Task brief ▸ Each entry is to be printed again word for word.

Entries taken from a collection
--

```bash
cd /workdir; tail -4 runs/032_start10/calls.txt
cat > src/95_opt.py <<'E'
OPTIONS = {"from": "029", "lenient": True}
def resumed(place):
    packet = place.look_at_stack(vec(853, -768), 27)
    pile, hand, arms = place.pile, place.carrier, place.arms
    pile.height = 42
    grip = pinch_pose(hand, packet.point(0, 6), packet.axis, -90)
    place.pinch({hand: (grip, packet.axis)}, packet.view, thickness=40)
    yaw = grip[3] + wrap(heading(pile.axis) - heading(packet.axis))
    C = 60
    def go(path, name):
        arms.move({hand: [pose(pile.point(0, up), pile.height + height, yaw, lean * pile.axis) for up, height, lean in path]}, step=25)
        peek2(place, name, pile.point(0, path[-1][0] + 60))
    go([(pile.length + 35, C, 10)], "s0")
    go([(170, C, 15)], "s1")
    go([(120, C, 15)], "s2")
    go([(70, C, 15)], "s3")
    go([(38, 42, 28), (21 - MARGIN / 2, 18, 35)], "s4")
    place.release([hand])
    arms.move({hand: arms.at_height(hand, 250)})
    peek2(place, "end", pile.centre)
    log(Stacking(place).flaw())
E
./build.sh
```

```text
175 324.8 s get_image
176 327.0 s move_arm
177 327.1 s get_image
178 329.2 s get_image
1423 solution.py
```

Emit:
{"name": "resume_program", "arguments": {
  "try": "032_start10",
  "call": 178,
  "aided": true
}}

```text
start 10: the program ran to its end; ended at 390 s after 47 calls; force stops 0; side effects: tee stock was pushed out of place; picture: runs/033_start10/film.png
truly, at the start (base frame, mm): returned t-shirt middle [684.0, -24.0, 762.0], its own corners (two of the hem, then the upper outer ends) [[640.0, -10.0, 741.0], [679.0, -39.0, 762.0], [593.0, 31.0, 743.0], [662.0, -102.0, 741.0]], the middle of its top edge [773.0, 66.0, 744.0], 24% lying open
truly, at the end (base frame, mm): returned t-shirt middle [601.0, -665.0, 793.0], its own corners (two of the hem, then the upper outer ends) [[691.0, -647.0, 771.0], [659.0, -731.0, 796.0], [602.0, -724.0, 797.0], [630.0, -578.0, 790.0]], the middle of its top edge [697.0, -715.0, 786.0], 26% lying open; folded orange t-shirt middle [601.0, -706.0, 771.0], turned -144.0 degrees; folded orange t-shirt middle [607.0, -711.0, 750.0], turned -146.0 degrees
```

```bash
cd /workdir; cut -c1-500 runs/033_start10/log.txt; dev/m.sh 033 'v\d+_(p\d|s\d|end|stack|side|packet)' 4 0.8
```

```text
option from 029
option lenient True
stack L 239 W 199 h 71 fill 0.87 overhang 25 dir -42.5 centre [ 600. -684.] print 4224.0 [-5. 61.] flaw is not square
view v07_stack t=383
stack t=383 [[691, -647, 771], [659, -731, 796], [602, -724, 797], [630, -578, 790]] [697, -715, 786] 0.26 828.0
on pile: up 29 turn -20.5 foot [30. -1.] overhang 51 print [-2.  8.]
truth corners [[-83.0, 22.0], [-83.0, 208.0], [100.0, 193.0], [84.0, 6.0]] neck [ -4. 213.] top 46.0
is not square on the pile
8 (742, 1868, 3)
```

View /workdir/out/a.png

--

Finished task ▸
```bash
cd /workdir; tail -4 runs/032_start10/calls.txt
cat > src/95_opt.py <<'E'
OPTIONS = {"from": "029", "lenient": True}
def resumed(place):
    packet = place.look_at_stack(vec(853, -768), 27)
    pile, hand, arms = place.pile, place.carrier, place.arms
    pile.height = 42
    grip = pinch_pose(hand, packet.point(0, 6), packet.axis, -90)
    place.pinch({hand: (grip, packet.axis)}, packet.view, thickness=40)
    yaw = grip[3] + wrap(heading(pile.axis) - heading(packet.axis))
    C = 60
    def go(path, name):
        arms.move({hand: [pose(pile.point(0, up), pile.height + height, yaw, lean * pile.axis) for up, height, lean in path]}, step=25)
        peek2(place, name, pile.point(0, path[-1][0] + 60))
    go([(pile.length + 35, C, 10)], "s0")
    go([(170, C, 15)], "s1")
    go([(120, C, 15)], "s2")
    go([(70, C, 15)], "s3")
    go([(38, 42, 28), (21 - MARGIN / 2, 18, 35)], "s4")
    place.release([hand])
    arms.move({hand: arms.at_height(hand, 250)})
    peek2(place, "end", pile.centre)
    log(Stacking(place).flaw())
E
./build.sh
```

```text
175 324.8 s get_image
176 327.0 s move_arm
177 327.1 s get_image
178 329.2 s get_image
1423 solution.py
```

Emit:
{"name": "resume_program", "arguments": {
  "try": "032_start10",
  "call": 178,
  "aided": true
}}

```text
start 10: the program ran to its end; ended at 390 s after 47 calls; force stops 0; side effects: tee stock was pushed out of place; picture: runs/033_start10/film.png
truly, at the start (base frame, mm): returned t-shirt middle [684.0, -24.0, 762.0], its own corners (two of the hem, then the upper outer ends) [[640.0, -10.0, 741.0], [679.0, -39.0, 762.0], [593.0, 31.0, 743.0], [662.0, -102.0, 741.0]], the middle of its top edge [773.0, 66.0, 744.0], 24% lying open
truly, at the end (base frame, mm): returned t-shirt middle [601.0, -665.0, 793.0], its own corners (two of the hem, then the upper outer ends) [[691.0, -647.0, 771.0], [659.0, -731.0, 796.0], [602.0, -724.0, 797.0], [630.0, -578.0, 790.0]], the middle of its top edge [697.0, -715.0, 786.0], 26% lying open; folded orange t-shirt middle [601.0, -706.0, 771.0], turned -144.0 degrees; folded orange t-shirt middle [607.0, -711.0, 750.0], turned -146.0 degrees
```

```bash
cd /workdir; cut -c1-500 runs/033_start10/log.txt; dev/m.sh 033 'v\d+_(p\d|s\d|end|stack|side|packet)' 4 0.8
```

```text
option from 029
option lenient True
stack L 239 W 199 h 71 fill 0.87 overhang 25 dir -42.5 centre [ 600. -684.] print 4224.0 [-5. 61.] flaw is not square
view v07_stack t=383
stack t=383 [[691, -647, 771], [659, -731, 796], [602, -724, 797], [630, -578, 790]] [697, -715, 786] 0.26 828.0
on pile: up 29 turn -20.5 foot [30. -1.] overhang 51 print [-2.  8.]
truth corners [[-83.0, 22.0], [-83.0, 208.0], [100.0, 193.0], [84.0, 6.0]] neck [ -4. 213.] top 46.0
is not square on the pile
8 (742, 1868, 3)
```

View /workdir/out/a.png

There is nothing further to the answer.